How is it we wonder, that the mere charge of a crime is enough to psychically paralyze people such that they will plead guilty to a crime they may not have committed, and moreover, accept a charge with such far-reaching penalties such that they will be paying tens of thousands of dollars more in car insurance for nearly a decade following its commission? I must take a hard line in regard to getting educated about DUI’s because we can see no intellectually honest argument for not taking the time to get up to speed on Utah DUI law, if only because the information is so readily available. (See www.duiblog.com) Ultimately there are few tougher things to swallow than pleading guilty to a DUI, and paying triple insurance premiums for seven years, only to discover for example, that there was a legal issue that would have resulted in outright dismissal of a case.
Failure To Play The Odds
Anyone who is subject to criminal penalties needs to gain a cursory understanding of why chance favors the well prepared. Game theory is often used to describe Economics and less employed for criminal justice, but we think the analogy is appropriate. In short, you have to learn the rules of the game, hire the best player you can, and engage in the game to prevail.
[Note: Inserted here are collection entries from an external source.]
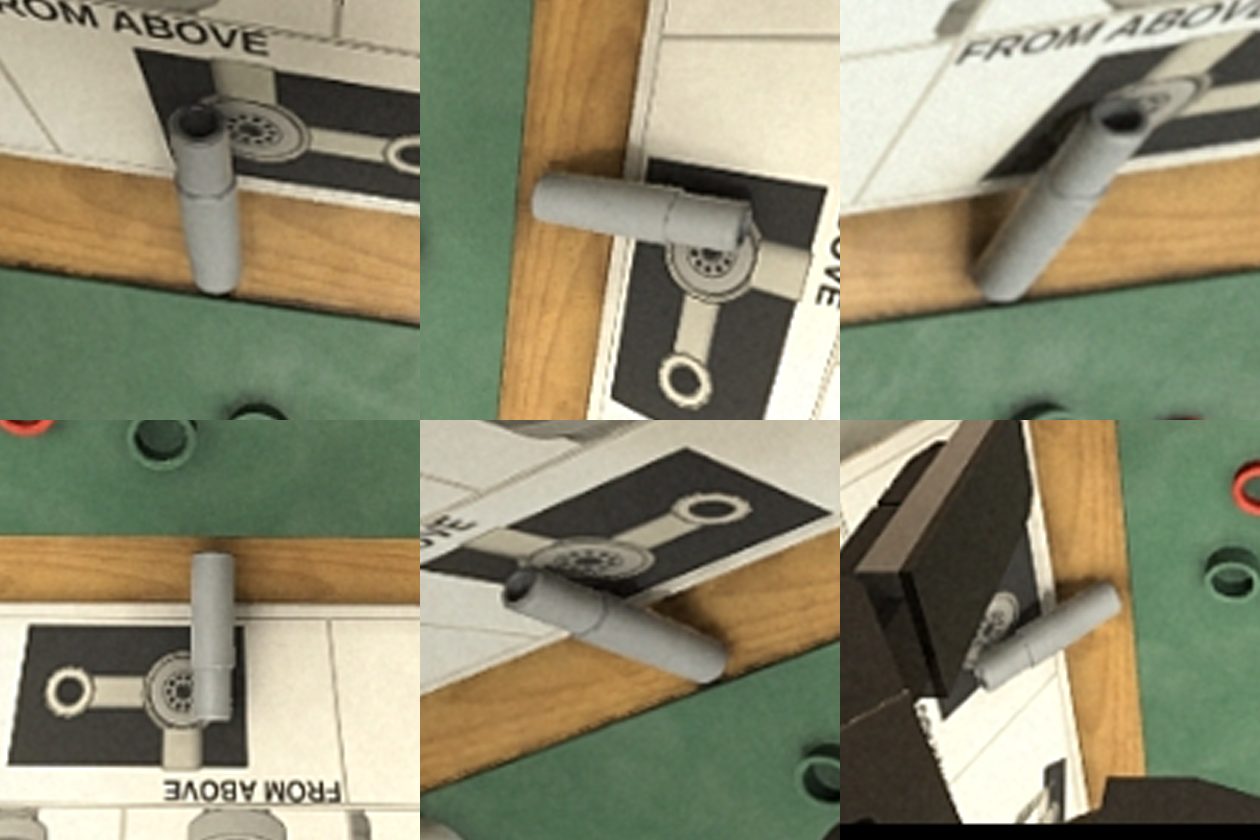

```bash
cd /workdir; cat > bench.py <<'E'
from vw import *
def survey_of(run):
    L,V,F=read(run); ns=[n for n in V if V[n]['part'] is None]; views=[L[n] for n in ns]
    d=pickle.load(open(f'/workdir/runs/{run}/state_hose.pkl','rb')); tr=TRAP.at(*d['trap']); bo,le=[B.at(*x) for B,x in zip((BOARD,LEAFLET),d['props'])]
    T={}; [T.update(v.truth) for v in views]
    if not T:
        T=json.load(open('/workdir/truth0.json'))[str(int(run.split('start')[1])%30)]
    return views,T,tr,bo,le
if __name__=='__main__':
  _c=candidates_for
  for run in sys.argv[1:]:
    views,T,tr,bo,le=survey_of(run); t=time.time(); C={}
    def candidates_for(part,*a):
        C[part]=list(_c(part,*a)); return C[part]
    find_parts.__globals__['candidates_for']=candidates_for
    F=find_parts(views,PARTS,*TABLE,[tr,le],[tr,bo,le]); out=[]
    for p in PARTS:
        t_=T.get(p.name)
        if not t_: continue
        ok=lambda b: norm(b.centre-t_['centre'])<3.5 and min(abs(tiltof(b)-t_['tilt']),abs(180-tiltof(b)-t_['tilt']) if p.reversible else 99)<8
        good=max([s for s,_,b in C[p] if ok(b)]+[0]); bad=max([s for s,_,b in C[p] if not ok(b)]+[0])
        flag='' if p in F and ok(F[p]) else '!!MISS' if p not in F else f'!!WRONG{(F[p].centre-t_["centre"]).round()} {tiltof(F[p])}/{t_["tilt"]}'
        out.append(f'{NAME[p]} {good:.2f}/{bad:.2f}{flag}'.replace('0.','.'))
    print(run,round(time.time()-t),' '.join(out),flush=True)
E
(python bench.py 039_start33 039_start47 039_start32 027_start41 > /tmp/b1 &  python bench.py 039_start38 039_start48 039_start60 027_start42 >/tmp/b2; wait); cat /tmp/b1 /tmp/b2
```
Our first premise is that, as with any complex system, the American criminal justice system functions at some percentage of efficiency less than 100%; and this fact is not subject to serious debate. The question then is how to exploit those inefficiencies to a defendant’s benefit. A corollary of the first premise is that you must engage in the game to reap the rewards of those inefficiencies. For example, in the case of a Fourth Amendment violation, even if the officer swore out an affidavit and walked into court and swore that he had violated your rights (unlikely), you would not benefit unless you had filed the proper paperwork asking the court to suppress the fruits of the illegal stop and subsequently dismiss your case. Curiously, it is often the more educated clients who fail to grasp this very fundamental concept, and conversely, at least in our limited experience, the more uneducated that immediately “get it,” as it were. The former people concentrate on the facts they believe should mitigate the charge, even though the only facts that matter are the facts the police officer will testify to; a defendant’s word is useless at the beginning of a criminal case and no prosecutor will lend their ear to a defendant’s plea.
Instead, you must engage the system, file the appropriate pleadings at the proper times, fulfill all procedural rules, and finally understand how the rules work for and against you in your particular case. When a person asks how they can afford a lawyer we understand exactly where they are coming from, largely because we believe that the criminal justice system needs to be overhauled – and that every defendant needs to speak with aSalt Lake City DUI defense attorney before they ever consider pleading guilty; we argue that without this safeguard, people are suffocated by the system and that too many people plead guilty to serious criminal offenses they often are not guilty of beyond a reasonable doubt. But the fact is that there is no way to negotiate the legal system without a lawyer, just as there is no way to play a board game without knowing the rules, or go hiking to a particular destination without a map and a compass. Disregarding money for the moment, people who represent themselves without legal aid are wasting their time because even if they are fundamentally correct, they do not know the rules of the game.